Luis Ferreira

Luis Ferreira

O medo saiu à rua

Depois de tantos acontecimentos horríveis que bafejaram este país de que muitos se orgulham, o melhor era vivermos uns tempos de paz e sossego sem preocupações de maior. O que se passou em Pedrogão e recentemente em Santa Comba Dão e Tondela, deveriam envergonhar-nos durante algum tempo e equacionar soluções para obviar idênticos sucedâneos. Contudo, parece que o governo, tão solícito a esse respeito, está um pouco confuso com as medidas que deve tomar futuramente. A verdade é que depois da reportagem de uma estação de televisão nacional desvendar a possibilidade de haver um Cartel do Fogo que esconde negócios de milhões e onde aparecem indícios de ligação do Estado a esse mesmo cartel, o assunto fica muito mais difícil de deslindar. Aliás não é nada que nós não soubéssemos ou pelo menos não desconfiássemos. Era impensável um fogo começar à meia-noite ou à uma da madrugada! Mas alguém viu caírem do céu, durante a noite, “pára-quedas” de fogo que, pendurados em ramos de árvores tratavam de atear mais um ou dois incêndios. E como as nuvens não trazem fogo desse género, também ouviram os motores dos aviões que passavam e atiravam esses presentes com objetivos bem específicos. A justiça anda de viagem. Possivelmente em algum cruzeiro lá para as bandas das Caraíbas! Deve ser difícil patrulhar os céus especialmente de noite! Francamente!

Infelizmente as coisas não pararam por aqui. As más notícias e o que nos chega a envergonhar tremendamente continuam. Mas não se trata somente de vergonha. O medo começa a espalhar-se por todo o lado e as pessoas receiam andar livremente por onde costumavam andar ou ir a locais que frequentemente serviam para espairecer, esquecendo os desgostos do dia-a-dia e os males do mundo. As recentes notícias divulgadas sobre agressões de jovens à saída de discotecas, sem motivos aparentes que as justificassem, levantaram uma onde de revolta nacional. Na verdade, os vídeos divulgados são de uma atrocidade tão grande que chega a parecer irreal que aconteça semelhante coisa. Mas aconteceu. Agora, a onda de revolta espera que os culpados sejam castigados. Severamente castigados. Mas, serão?

Tudo se complica quando se descobre que são os próprios seguranças que agridem quem lhes apetece, como se se tratasse de um qualquer jogo de vídeo game, onde o objetivo é descarregar toda a fúria no primeiro individuo que aparecer pela frente. Não há motivos. Há somente objetivos.

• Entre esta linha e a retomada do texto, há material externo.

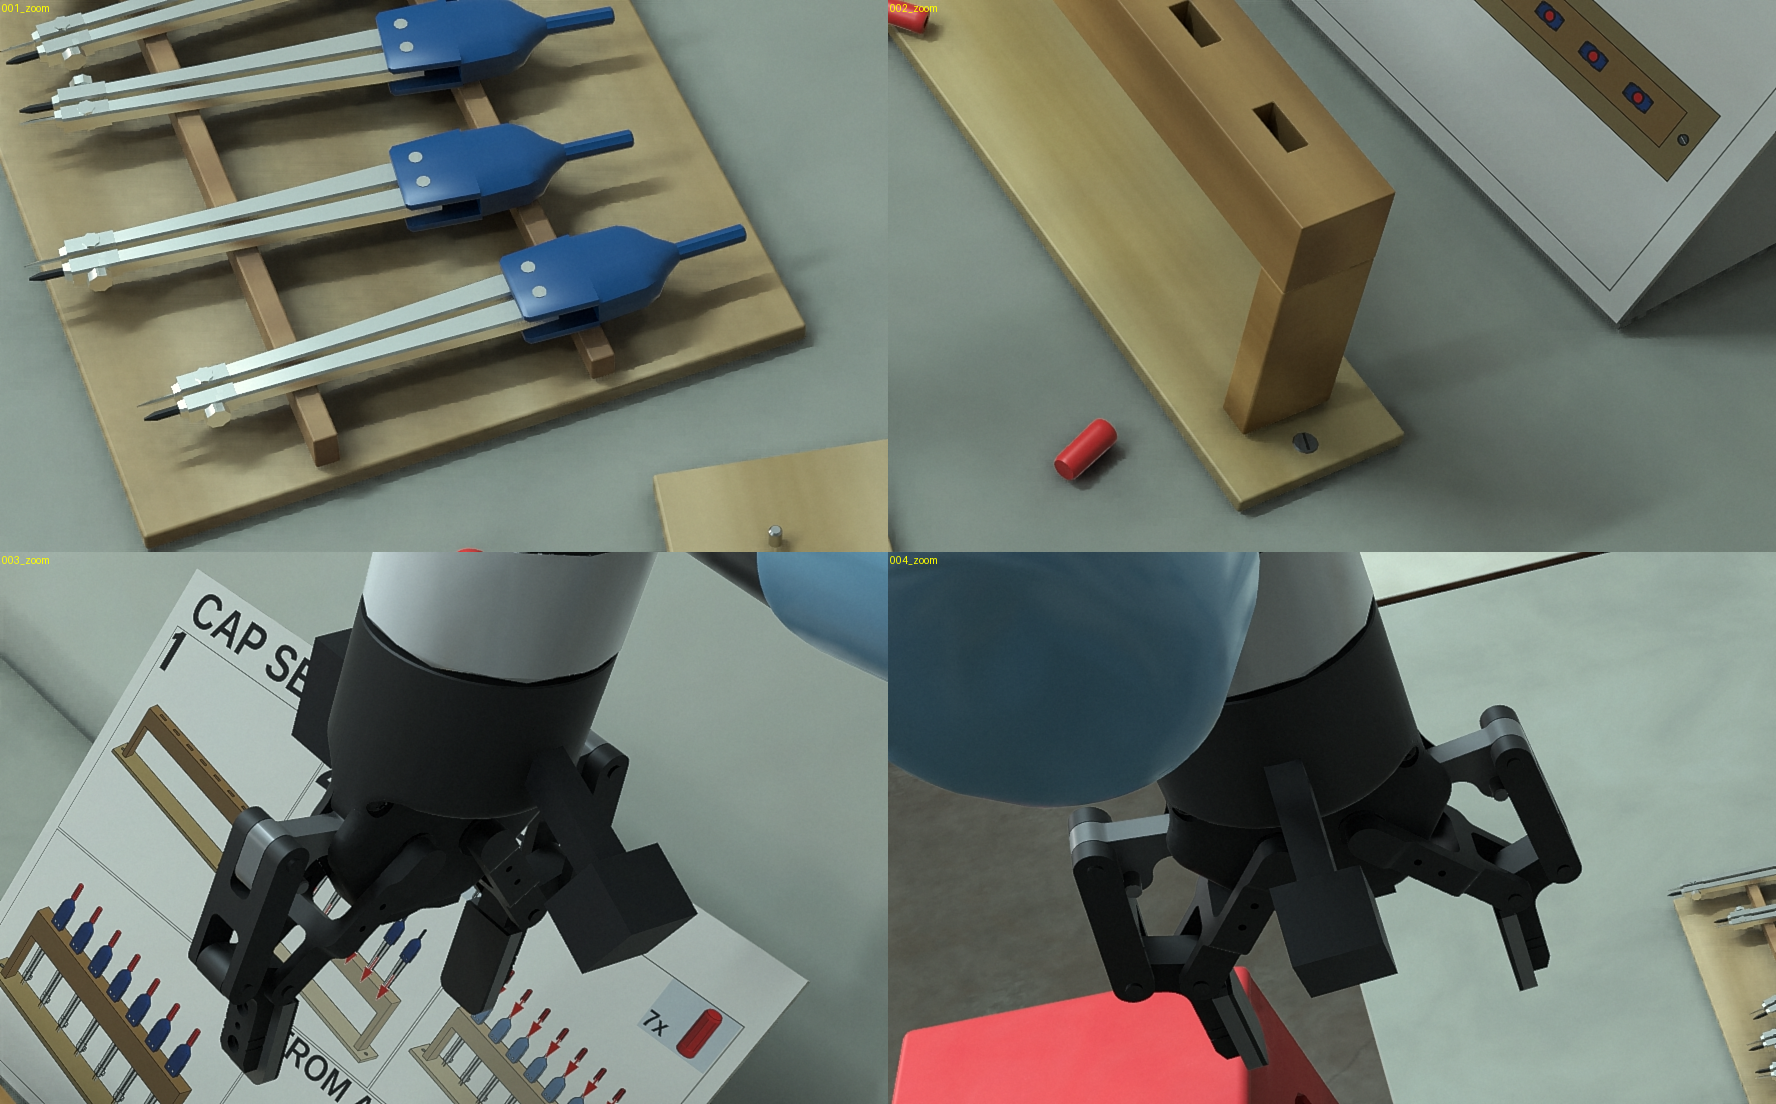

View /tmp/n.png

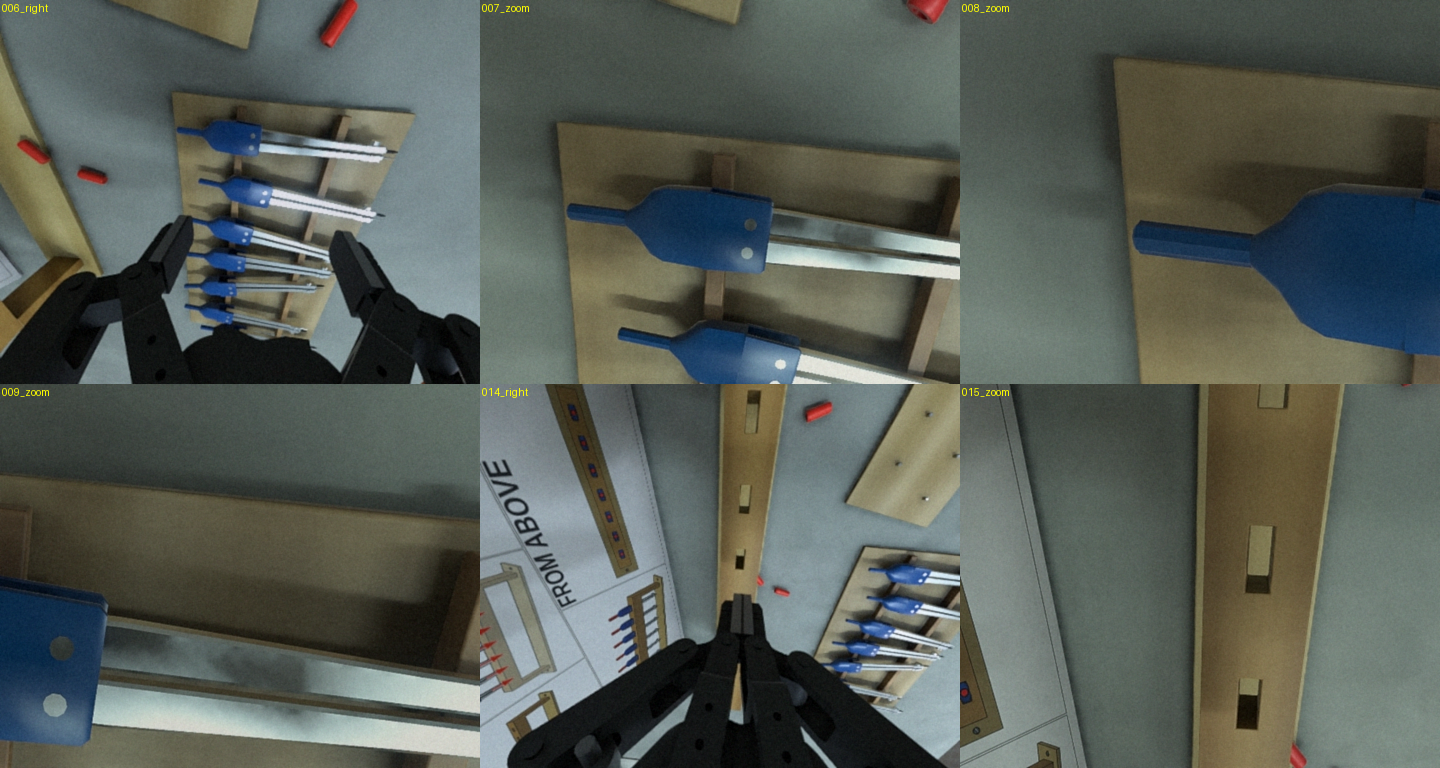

Perante tanta ineficácia da polícia, o governo viu-se na necessidade de intervir. Finalmente! Resta agora saber se a justiça consegue acompanhar esta vontade intrínseca do executivo e do Presidente da República. Aliás, parece que o motor da decisão saiu da boca de Marcelo que tem estado sempre na linha da frente nos assuntos mais prementes. A opinião do Presidente serve de mote às quadras do governo e a dança desenvolve-se de seguida.

O país viu completamente desagradado toda esta sucessão de notícias escabrosas. Está em pânico. Tem medo. Temos medo. Invisível, ou talvez não, ele está no meio da rua e pode atropelar qualquer um de nós que se cruze no seu caminho. Pior do que isso, é que ninguém está disposto a confessar o crime com medo das represálias veladas dos criminosos. Há vídeos dos crimes, mas ninguém se quer queixar. Há feridos, há quase assassinatos, internamentos em urgências, em cuidados intensivos, jovens em coma, mas não há que apresente depoimentos sérios que levem os criminosos à cadeia. Parece mesmo um jogo. Perde-se, volta-se a tentar desde o princípio até conseguir chegar ao fim. Ao objetivo. Já não bastam as ameaças.

Envolto em manta de medo e desassossego, o país vive sob a ameaça de represálias de indivíduos que, em vez de proteger os incautos, agridem os inocentes. Choram-se a cada esquina os mortos e os feridos. Não é para menos. A justiça não funciona. Se uns não têm medo, outros morrem de medo. Quando o país precisava de descansar do desgaste dos incêndios que assolaram o interior e destruíram vidas e bens, eis que surge, de modo diferente, outro tipo de ameaça, menos visível que o fogo, mas onde até se visionam os criminosos. E depois? Vale o que vale. Não serve de grande coisa. Prendem-se uns e deixam-se outros em liberdade. Os de Lisboa não tiveram tempo de fugir. Os de Coimbra foram de passeio, calmamente até Espanha ou França, visitar a família! São conhecidos, são reincidentes, mas a polícia não se quis meter com eles. Porquê? Por medo. Também eles! Claro. Não há dúvidas. A verdade é que o medo saiu à rua.